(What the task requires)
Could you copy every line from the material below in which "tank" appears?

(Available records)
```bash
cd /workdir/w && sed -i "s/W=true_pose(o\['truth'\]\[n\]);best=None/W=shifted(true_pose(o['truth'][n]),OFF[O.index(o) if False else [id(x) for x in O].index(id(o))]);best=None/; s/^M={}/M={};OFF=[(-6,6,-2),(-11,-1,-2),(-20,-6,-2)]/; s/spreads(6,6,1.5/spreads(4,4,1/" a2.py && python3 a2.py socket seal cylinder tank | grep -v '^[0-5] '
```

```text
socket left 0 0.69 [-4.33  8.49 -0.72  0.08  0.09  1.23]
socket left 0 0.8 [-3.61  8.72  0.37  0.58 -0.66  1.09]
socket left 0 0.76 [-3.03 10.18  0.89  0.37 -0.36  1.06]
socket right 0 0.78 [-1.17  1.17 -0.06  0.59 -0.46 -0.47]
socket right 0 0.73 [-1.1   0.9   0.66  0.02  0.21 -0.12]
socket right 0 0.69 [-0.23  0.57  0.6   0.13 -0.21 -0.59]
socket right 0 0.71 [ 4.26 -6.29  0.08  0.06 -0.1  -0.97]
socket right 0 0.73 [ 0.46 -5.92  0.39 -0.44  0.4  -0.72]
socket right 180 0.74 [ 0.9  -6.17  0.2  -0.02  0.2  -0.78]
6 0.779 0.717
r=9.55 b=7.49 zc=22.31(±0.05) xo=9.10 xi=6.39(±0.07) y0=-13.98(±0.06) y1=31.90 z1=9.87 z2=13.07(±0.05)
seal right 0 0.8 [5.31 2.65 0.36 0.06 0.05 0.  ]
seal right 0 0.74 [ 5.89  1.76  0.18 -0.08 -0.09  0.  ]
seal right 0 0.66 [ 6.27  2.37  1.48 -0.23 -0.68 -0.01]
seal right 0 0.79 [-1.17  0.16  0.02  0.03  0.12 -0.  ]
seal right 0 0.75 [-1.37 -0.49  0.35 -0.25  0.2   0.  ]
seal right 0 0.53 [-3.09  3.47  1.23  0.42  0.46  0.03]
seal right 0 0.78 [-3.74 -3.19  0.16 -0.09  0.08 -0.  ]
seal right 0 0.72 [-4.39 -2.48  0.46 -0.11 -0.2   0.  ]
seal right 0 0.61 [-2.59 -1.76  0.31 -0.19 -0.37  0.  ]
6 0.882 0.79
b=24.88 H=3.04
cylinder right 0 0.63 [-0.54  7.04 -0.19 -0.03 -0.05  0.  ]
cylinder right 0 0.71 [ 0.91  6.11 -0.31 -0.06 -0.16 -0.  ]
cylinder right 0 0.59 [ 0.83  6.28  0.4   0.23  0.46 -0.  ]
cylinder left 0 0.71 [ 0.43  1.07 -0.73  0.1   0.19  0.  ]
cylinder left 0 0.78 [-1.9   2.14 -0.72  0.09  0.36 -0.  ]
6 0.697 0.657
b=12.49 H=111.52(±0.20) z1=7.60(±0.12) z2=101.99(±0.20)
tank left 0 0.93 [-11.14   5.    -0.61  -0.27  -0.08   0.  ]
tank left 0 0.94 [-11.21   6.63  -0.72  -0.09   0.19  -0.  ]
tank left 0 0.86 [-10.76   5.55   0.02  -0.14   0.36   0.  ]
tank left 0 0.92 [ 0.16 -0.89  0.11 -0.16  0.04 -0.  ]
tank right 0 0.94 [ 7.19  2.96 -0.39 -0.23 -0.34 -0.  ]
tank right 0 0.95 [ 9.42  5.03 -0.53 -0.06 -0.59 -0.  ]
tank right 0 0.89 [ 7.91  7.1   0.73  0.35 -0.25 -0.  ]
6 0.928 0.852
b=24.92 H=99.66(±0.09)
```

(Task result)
cd /workdir/w && sed -i "s/W=true_pose(o\['truth'\]\[n\]);best=None/W=shifted(true_pose(o['truth'][n]),OFF[O.index(o) if False else [id(x) for x in O].index(id(o))]);best=None/; s/^M={}/M={};OFF=[(-6,6,-2),(-11,-1,-2),(-20,-6,-2)]/; s/spreads(6,6,1.5/spreads(4,4,1/" a2.py && python3 a2.py socket seal cylinder tank | grep -v '^[0-5] '
tank left 0 0.93 [-11.14   5.    -0.61  -0.27  -0.08   0.  ]
tank left 0 0.94 [-11.21   6.63  -0.72  -0.09   0.19  -0.  ]
tank left 0 0.86 [-10.76   5.55   0.02  -0.14   0.36   0.  ]
tank left 0 0.92 [ 0.16 -0.89  0.11 -0.16  0.04 -0.  ]
tank right 0 0.94 [ 7.19  2.96 -0.39 -0.23 -0.34 -0.  ]
tank right 0 0.95 [ 9.42  5.03 -0.53 -0.06 -0.59 -0.  ]
tank right 0 0.89 [ 7.91  7.1   0.73  0.35 -0.25 -0.  ]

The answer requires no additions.